Ekonomi Selandia Baru sedang berjuang melewati berbagai tantangan, terutama inflasi yang tinggi dan kenaikan suku bunga, menurut laporan dari Institut Penelitian Ekonomi Selandia Baru.

Tantangan-tantangan ini datang saat krisis tenaga kerja berkepanjangan masih melanda negara itu, dengan dampak pandemi COVID-19 yang masih terlihat jelas, terutama di sektor jasa.
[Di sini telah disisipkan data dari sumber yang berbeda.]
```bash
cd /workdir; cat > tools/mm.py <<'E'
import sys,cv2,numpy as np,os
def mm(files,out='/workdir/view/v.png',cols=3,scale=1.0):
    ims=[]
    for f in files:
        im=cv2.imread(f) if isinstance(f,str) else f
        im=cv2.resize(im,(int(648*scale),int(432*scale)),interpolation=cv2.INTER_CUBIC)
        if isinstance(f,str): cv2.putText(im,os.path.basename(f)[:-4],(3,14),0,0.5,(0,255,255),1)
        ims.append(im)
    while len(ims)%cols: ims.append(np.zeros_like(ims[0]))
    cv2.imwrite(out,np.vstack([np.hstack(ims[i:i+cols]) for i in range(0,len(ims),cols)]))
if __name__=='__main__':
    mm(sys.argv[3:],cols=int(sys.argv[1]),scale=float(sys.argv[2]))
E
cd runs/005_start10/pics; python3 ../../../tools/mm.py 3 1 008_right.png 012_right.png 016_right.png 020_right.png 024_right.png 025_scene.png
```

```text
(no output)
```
Faktor-faktor ini juga menekan pemulihan ekonomi, dengan tanda-tanda perlambatan aktivitas di banyak industri, kata Christina Leung, kepala ekonom di institut tersebut, pada Rabu (31/8).

"Tekanan biaya bagi rumah tangga maupun bisnis masih intens, dan hal ini mendorong pesimisme," sebut Leung, seraya menambahkan bahwa bank sentral di seluruh dunia merespons lonjakan inflasi dengan menaikkan suku bunga dengan cepat.

"Meski ini memiliki efek peredam yang diharapkan terhadap permintaan, ada kekhawatiran bahwa aktivitas akan melambat hingga mendorong ekonomi ke dalam resesi," imbuhnya
"Meski ini memiliki efek peredam yang diharapkan terhadap permintaan, ada kekhawatiran bahwa aktivitas akan melambat hingga mendorong ekonomi ke dalam resesi," imbuhnya

Kenaikan suku bunga memiliki efek paling cepat terhadap pasar perumahan, dengan angka penjualan rumah turun dan penurunan harga rumah.

Data penjualan retail terbaru menunjukkan perlambatan dalam belanja retail, dan ini diperkirakan akan berlanjut seiring rumah tangga mengurangi aktivitas belanja guna melewati tantangan berupa kenaikan biaya hidup dan peningkatan pembayaran hipotek, kata Leung.

Terlepas dari berbagai tantangan itu, ke depannya masih terdapat sejumlah faktor yang mendukung pemulihan. Hal ini meliputi pertumbuhan pendapatan yang berkelanjutan, kemunculan tanda-tanda bahwa tekanan biaya mulai mereda, terutama dengan penurunan harga bahan bakar baru-baru ini, menurut laporan itu.